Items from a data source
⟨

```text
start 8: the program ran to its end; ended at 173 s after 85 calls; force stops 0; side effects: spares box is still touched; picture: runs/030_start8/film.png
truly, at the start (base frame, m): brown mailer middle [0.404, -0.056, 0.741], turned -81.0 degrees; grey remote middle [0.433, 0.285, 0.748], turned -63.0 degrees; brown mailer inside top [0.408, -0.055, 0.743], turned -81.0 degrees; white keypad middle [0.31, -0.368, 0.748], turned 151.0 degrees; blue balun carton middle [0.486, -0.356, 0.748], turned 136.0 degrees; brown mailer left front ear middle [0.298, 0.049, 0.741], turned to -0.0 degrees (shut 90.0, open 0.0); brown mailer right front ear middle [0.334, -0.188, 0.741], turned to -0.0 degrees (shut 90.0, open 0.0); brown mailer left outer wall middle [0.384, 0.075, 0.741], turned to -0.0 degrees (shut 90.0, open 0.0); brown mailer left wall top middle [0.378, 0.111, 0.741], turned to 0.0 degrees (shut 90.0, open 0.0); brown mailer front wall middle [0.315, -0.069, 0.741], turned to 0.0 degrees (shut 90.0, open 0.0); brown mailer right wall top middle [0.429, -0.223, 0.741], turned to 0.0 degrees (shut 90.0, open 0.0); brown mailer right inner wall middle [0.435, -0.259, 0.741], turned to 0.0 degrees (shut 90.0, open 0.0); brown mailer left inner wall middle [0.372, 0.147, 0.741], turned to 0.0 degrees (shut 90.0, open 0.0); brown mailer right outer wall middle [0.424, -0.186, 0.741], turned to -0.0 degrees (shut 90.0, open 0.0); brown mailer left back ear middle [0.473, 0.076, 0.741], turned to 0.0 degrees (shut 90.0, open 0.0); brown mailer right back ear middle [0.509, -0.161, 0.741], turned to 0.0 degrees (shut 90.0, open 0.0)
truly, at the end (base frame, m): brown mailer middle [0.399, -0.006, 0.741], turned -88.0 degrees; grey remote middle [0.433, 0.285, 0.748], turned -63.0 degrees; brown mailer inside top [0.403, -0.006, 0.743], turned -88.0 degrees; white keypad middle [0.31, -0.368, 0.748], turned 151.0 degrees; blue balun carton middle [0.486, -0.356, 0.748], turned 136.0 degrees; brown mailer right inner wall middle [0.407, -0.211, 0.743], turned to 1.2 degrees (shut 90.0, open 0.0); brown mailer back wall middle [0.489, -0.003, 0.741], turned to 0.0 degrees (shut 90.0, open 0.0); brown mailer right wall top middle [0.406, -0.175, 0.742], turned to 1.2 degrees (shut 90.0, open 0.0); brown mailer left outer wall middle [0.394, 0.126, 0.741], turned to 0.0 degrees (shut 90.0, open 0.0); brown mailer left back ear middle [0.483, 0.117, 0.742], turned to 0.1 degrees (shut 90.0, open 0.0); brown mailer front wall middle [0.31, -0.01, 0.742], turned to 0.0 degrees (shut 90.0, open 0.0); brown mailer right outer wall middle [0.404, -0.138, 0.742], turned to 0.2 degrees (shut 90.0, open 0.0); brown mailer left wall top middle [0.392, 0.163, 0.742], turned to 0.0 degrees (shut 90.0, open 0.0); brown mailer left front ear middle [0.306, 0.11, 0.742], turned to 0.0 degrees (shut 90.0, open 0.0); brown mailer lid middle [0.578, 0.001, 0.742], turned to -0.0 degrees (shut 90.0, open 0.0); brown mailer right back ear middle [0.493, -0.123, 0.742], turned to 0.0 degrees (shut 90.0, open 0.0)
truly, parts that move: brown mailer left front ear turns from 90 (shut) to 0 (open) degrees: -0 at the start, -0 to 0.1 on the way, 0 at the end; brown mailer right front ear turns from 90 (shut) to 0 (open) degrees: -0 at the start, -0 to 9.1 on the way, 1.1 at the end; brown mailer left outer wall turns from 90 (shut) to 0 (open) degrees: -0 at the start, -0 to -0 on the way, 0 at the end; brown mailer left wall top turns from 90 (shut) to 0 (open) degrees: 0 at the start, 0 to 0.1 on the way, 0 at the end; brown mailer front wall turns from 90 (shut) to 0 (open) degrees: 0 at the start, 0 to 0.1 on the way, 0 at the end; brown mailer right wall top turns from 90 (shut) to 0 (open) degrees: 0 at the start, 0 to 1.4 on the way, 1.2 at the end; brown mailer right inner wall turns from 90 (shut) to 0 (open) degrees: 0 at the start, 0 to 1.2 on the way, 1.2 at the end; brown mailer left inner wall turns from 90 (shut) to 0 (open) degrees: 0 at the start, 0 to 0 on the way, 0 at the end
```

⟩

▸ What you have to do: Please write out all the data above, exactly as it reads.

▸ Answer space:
```text
start 8: the program ran to its end; ended at 173 s after 85 calls; force stops 0; side effects: spares box is still touched; picture: runs/030_start8/film.png
truly, at the start (base frame, m): brown mailer middle [0.404, -0.056, 0.741], turned -81.0 degrees; grey remote middle [0.433, 0.285, 0.748], turned -63.0 degrees; brown mailer inside top [0.408, -0.055, 0.743], turned -81.0 degrees; white keypad middle [0.31, -0.368, 0.748], turned 151.0 degrees; blue balun carton middle [0.486, -0.356, 0.748], turned 136.0 degrees; brown mailer left front ear middle [0.298, 0.049, 0.741], turned to -0.0 degrees (shut 90.0, open 0.0); brown mailer right front ear middle [0.334, -0.188, 0.741], turned to -0.0 degrees (shut 90.0, open 0.0); brown mailer left outer wall middle [0.384, 0.075, 0.741], turned to -0.0 degrees (shut 90.0, open 0.0); brown mailer left wall top middle [0.378, 0.111, 0.741], turned to 0.0 degrees (shut 90.0, open 0.0); brown mailer front wall middle [0.315, -0.069, 0.741], turned to 0.0 degrees (shut 90.0, open 0.0); brown mailer right wall top middle [0.429, -0.223, 0.741], turned to 0.0 degrees (shut 90.0, open 0.0); brown mailer right inner wall middle [0.435, -0.259, 0.741], turned to 0.0 degrees (shut 90.0, open 0.0); brown mailer left inner wall middle [0.372, 0.147, 0.741], turned to 0.0 degrees (shut 90.0, open 0.0); brown mailer right outer wall middle [0.424, -0.186, 0.741], turned to -0.0 degrees (shut 90.0, open 0.0); brown mailer left back ear middle [0.473, 0.076, 0.741], turned to 0.0 degrees (shut 90.0, open 0.0); brown mailer right back ear middle [0.509, -0.161, 0.741], turned to 0.0 degrees (shut 90.0, open 0.0)
truly, at the end (base frame, m): brown mailer middle [0.399, -0.006, 0.741], turned -88.0 degrees; grey remote middle [0.433, 0.285, 0.748], turned -63.0 degrees; brown mailer inside top [0.403, -0.006, 0.743], turned -88.0 degrees; white keypad middle [0.31, -0.368, 0.748], turned 151.0 degrees; blue balun carton middle [0.486, -0.356, 0.748], turned 136.0 degrees; brown mailer right inner wall middle [0.407, -0.211, 0.743], turned to 1.2 degrees (shut 90.0, open 0.0); brown mailer back wall middle [0.489, -0.003, 0.741], turned to 0.0 degrees (shut 90.0, open 0.0); brown mailer right wall top middle [0.406, -0.175, 0.742], turned to 1.2 degrees (shut 90.0, open 0.0); brown mailer left outer wall middle [0.394, 0.126, 0.741], turned to 0.0 degrees (shut 90.0, open 0.0); brown mailer left back ear middle [0.483, 0.117, 0.742], turned to 0.1 degrees (shut 90.0, open 0.0); brown mailer front wall middle [0.31, -0.01, 0.742], turned to 0.0 degrees (shut 90.0, open 0.0); brown mailer right outer wall middle [0.404, -0.138, 0.742], turned to 0.2 degrees (shut 90.0, open 0.0); brown mailer left wall top middle [0.392, 0.163, 0.742], turned to 0.0 degrees (shut 90.0, open 0.0); brown mailer left front ear middle [0.306, 0.11, 0.742], turned to 0.0 degrees (shut 90.0, open 0.0); brown mailer lid middle [0.578, 0.001, 0.742], turned to -0.0 degrees (shut 90.0, open 0.0); brown mailer right back ear middle [0.493, -0.123, 0.742], turned to 0.0 degrees (shut 90.0, open 0.0)
truly, parts that move: brown mailer left front ear turns from 90 (shut) to 0 (open) degrees: -0 at the start, -0 to 0.1 on the way, 0 at the end; brown mailer right front ear turns from 90 (shut) to 0 (open) degrees: -0 at the start, -0 to 9.1 on the way, 1.1 at the end; brown mailer left outer wall turns from 90 (shut) to 0 (open) degrees: -0 at the start, -0 to -0 on the way, 0 at the end; brown mailer left wall top turns from 90 (shut) to 0 (open) degrees: 0 at the start, 0 to 0.1 on the way, 0 at the end; brown mailer front wall turns from 90 (shut) to 0 (open) degrees: 0 at the start, 0 to 0.1 on the way, 0 at the end; brown mailer right wall top turns from 90 (shut) to 0 (open) degrees: 0 at the start, 0 to 1.4 on the way, 1.2 at the end; brown mailer right inner wall turns from 90 (shut) to 0 (open) degrees: 0 at the start, 0 to 1.2 on the way, 1.2 at the end; brown mailer left inner wall turns from 90 (shut) to 0 (open) degrees: 0 at the start, 0 to 0 on the way, 0 at the end
```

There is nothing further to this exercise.